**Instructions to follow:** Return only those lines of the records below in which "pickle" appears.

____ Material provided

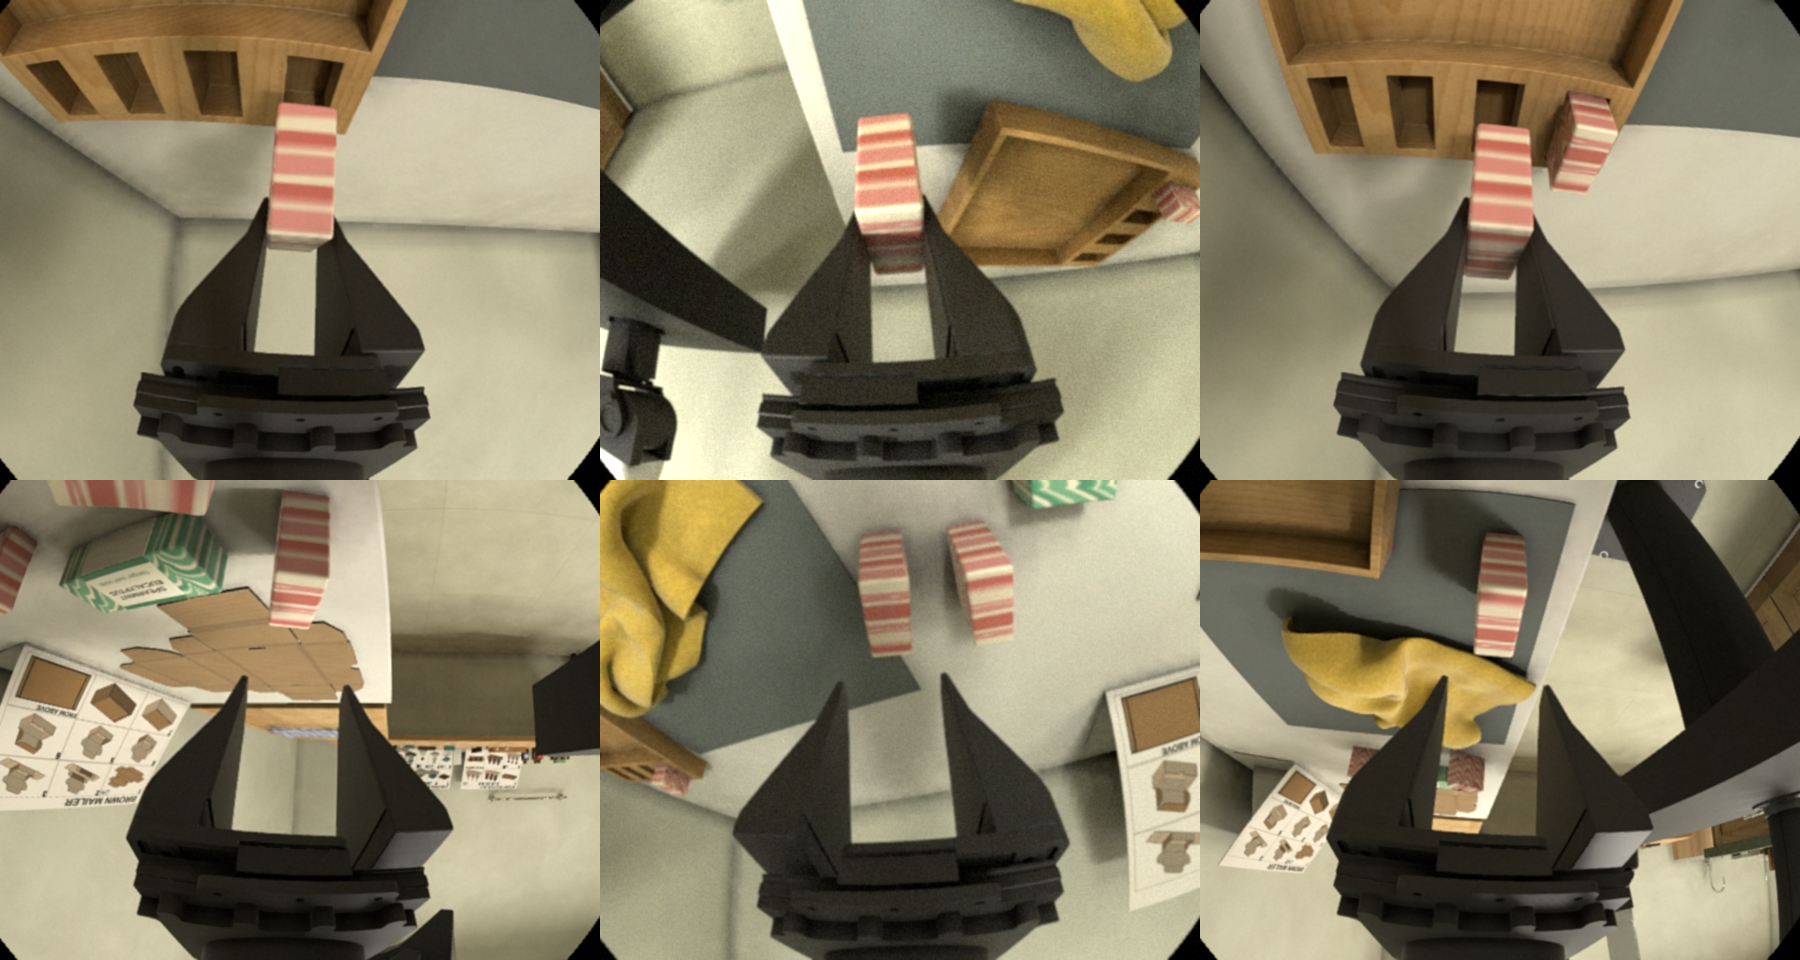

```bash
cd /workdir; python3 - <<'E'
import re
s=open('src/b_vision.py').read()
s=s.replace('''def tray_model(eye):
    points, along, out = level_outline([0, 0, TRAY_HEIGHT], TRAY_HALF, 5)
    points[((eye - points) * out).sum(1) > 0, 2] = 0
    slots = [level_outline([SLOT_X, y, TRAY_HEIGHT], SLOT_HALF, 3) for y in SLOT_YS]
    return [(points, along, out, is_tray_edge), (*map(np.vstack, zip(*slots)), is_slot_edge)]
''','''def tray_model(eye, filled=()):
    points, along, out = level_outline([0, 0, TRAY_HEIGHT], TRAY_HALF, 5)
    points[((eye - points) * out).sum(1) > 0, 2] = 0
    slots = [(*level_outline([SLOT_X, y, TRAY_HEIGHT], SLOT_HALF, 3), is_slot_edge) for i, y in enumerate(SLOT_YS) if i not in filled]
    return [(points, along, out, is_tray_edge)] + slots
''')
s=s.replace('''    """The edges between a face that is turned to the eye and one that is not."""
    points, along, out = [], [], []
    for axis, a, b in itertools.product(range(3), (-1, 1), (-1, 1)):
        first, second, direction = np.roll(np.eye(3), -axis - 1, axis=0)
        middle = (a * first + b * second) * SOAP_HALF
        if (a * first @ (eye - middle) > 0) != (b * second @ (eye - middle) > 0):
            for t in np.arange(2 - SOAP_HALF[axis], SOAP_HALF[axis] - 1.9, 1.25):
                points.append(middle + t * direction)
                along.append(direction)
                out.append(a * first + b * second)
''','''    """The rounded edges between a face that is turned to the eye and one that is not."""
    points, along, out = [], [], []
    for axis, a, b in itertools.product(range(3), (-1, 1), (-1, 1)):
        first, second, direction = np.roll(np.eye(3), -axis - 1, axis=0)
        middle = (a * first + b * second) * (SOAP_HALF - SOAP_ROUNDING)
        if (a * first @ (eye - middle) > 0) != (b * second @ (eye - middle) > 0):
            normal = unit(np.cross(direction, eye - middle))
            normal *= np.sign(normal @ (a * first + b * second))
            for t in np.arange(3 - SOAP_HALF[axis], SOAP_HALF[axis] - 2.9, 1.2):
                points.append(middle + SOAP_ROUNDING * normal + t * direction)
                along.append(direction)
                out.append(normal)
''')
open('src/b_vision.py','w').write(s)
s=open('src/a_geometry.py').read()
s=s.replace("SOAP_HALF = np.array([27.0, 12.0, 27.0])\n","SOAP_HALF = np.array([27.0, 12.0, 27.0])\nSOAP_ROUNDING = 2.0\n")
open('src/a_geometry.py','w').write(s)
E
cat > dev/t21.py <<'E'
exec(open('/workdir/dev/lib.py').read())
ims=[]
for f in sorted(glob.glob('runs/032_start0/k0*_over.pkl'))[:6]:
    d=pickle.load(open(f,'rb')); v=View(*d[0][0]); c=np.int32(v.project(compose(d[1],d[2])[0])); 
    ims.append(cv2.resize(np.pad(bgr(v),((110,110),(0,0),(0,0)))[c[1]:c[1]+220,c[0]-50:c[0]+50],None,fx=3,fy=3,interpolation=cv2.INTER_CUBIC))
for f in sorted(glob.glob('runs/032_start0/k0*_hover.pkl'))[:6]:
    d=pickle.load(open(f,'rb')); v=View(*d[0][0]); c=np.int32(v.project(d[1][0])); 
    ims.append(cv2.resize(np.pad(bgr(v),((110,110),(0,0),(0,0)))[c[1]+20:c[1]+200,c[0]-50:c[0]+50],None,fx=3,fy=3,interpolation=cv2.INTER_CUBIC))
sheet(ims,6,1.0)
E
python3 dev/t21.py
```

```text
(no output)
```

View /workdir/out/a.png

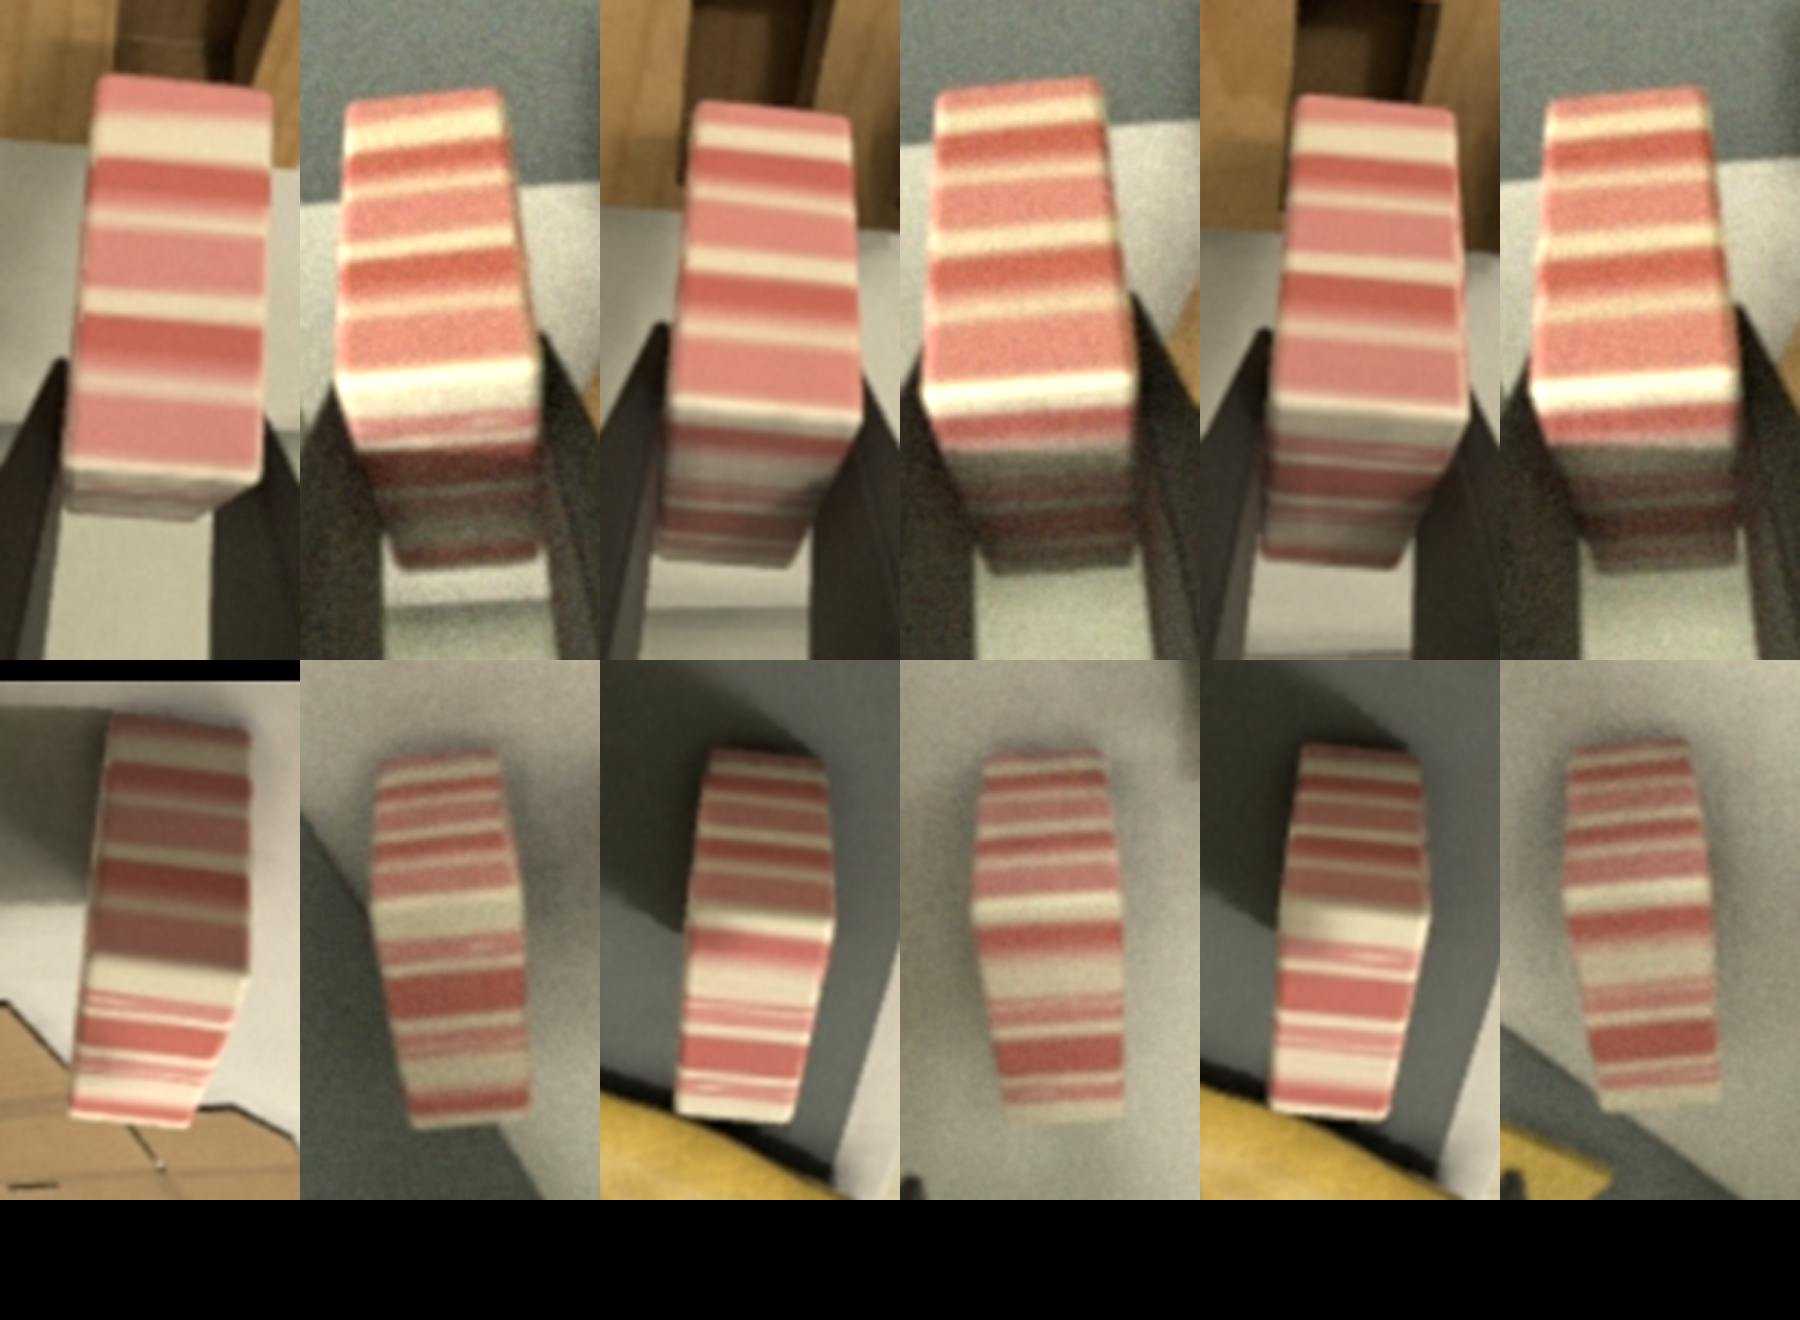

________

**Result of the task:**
    d=pickle.load(open(f,'rb')); v=View(*d[0][0]); c=np.int32(v.project(compose(d[1],d[2])[0])); 
    d=pickle.load(open(f,'rb')); v=View(*d[0][0]); c=np.int32(v.project(d[1][0])); 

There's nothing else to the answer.